Jason Wang, technical director for Computer and Analytic Sciences Research Organization at the NSA, said the agency is “very active” in understanding the opportunities around large language models. Like the CIA, the NSA is looking at how the technology could be used to help develop first drafts or summarize large amounts of information, Wang said.
“But we do also recognize large language models, in the current iteration, they are fairly static in terms of the cost to train this massive thing,” he continued during a July 14 panel. “The outcome from a language model is going to be four to six months old. So in building responses at speed and scale, sort of chasing this dynamic information landscape, we are also keeping our eye on and continuing to advance research in other methods, like reinforcement learning, extreme machine learning.”
The intelligence community’s use of AI is further complicated by privacy laws and other restrictions on what kind of data intelligence agencies can use.
And while many large language models are trained on wide swaths of data from the Internet, most intelligence community systems are “air-gapped,” or separated from outside networks, due to security and classification policies.
“We work in a place where our systems are separate from the internet, and the rest of the world,” Raman said. “So that integration aspect also is something that we need to continue to work on and optimize.”

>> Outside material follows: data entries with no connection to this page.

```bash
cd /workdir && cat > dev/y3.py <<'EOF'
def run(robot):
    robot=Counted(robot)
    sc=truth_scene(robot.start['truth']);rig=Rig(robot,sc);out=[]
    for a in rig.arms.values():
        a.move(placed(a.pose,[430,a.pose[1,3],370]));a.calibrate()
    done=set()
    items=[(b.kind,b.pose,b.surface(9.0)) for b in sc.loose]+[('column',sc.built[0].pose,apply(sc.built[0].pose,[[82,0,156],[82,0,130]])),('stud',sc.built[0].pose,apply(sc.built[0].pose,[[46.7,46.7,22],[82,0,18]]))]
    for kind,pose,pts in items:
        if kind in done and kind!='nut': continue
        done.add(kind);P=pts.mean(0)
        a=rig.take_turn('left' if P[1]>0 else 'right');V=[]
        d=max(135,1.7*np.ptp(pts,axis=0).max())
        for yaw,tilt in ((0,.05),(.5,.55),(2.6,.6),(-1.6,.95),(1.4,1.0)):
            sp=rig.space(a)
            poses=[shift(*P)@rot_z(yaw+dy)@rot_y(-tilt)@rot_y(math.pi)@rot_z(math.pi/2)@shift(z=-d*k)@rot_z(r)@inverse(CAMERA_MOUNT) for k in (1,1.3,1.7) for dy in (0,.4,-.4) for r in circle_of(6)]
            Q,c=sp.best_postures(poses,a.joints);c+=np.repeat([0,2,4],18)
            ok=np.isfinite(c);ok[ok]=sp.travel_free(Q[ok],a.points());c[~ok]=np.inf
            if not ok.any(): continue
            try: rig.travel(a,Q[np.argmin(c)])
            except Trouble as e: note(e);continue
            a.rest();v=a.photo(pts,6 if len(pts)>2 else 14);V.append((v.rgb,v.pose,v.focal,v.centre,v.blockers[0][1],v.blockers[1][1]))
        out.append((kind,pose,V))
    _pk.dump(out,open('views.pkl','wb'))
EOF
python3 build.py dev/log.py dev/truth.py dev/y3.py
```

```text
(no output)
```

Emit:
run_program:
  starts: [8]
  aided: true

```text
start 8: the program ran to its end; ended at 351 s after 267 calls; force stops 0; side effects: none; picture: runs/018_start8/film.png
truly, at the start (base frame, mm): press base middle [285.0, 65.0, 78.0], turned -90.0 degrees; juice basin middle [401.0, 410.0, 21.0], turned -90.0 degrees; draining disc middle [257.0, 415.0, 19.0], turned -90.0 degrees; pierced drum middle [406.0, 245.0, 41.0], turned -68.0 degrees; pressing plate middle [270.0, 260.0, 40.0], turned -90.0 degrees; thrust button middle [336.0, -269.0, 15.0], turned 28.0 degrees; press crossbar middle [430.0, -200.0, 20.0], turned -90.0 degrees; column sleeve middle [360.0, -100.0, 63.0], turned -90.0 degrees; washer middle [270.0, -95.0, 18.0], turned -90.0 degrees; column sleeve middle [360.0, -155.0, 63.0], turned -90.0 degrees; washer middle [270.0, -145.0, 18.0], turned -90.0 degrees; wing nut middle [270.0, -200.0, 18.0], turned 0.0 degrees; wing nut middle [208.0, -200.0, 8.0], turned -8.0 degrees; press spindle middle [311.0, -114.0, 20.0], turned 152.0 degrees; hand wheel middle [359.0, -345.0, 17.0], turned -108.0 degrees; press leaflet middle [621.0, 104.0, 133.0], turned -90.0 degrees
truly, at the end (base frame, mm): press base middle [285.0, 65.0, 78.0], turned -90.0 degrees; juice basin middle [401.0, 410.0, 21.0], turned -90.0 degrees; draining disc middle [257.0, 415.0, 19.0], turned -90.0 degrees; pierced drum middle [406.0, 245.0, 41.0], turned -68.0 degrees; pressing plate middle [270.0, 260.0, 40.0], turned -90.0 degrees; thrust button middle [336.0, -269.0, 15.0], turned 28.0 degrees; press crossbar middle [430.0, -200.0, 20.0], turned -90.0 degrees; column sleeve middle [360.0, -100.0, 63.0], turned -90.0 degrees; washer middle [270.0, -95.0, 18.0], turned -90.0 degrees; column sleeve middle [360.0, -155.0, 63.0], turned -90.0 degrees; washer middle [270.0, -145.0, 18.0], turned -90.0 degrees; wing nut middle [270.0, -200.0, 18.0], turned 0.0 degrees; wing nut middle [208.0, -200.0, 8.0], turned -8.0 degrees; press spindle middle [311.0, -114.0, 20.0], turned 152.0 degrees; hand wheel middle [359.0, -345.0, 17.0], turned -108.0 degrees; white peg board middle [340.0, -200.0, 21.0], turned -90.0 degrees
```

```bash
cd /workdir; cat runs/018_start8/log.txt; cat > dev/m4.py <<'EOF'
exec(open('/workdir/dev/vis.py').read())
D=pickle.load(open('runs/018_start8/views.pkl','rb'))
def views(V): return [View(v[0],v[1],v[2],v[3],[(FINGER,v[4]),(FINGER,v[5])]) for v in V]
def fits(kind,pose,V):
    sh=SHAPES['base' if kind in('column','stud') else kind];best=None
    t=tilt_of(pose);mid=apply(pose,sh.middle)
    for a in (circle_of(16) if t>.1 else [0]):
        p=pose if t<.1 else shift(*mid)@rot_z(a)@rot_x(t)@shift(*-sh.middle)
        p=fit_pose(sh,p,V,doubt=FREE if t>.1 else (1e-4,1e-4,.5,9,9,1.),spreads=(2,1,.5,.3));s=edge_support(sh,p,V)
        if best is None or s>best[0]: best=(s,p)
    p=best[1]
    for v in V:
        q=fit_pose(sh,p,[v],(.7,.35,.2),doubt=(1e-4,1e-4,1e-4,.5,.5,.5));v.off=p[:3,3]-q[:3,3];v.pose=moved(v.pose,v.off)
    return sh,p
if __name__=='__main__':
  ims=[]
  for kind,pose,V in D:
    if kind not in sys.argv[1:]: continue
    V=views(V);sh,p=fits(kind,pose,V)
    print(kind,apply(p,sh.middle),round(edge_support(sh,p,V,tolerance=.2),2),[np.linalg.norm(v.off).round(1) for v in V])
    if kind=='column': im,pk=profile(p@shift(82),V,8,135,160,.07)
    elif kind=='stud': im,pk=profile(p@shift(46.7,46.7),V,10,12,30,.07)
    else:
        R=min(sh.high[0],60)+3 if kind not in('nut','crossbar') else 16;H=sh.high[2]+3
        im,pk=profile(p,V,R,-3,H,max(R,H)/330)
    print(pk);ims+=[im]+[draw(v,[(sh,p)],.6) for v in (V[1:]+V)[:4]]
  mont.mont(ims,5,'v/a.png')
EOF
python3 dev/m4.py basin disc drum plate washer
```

Officials also pointed to the need to understand both the data feeding the models, as well as the algorithms underpinning the decisions those models make.
“We have to trust the data before we do anything else,” Defense Intelligence Agency Chief of Staff John Kirchhoffer said July 13. “Secondary for us is making sure that the machine learning algorithms that we put in place aren’t just ethical, but they’re also tradecraft compliant, in the same way that we hold our human analysts accountable for tradecraft, we need to do the same thing for the machine. . . . we need to know what’s inside the black box.”
But questions around how large language models learn and the extent to which they understand context, logic and reason, remain topics of intense debate.
“Collectively as a technical community, we don’t fully understand the limits and boundaries of the behaviors of these models when we’re running them at scale,” Wang said. “There’s a lot that we collectively need to get together to figure out in the space of a safe, trusted and aligned operation under this new language model AI framework.”
But with the recent advances, Congress is now considering new laws that would require the intelligence community to adopt new policies around AI.
The fiscal year 2024 Intelligence Authorization Act advanced by the Senate Select Committee on Intelligence last month would require the director of national intelligence to establish policies governing all spy agencies’ use of AI within one year of the law’s enactment.
The required policies would include “guidelines for evaluating the performance of models developed or acquired by elements of the intelligence community,” as well as standards around the data used to train models that are acquired by agencies.
The Office of the Director of National Intelligence last published an AI strategy for the intelligence community in 2019 when it released the AIM initiative. More than four years later, Grunspan said the strategy is “definitely due” for an update.
“I’m glad that we didn’t necessarily put it out before now, because so much has changed,” she said.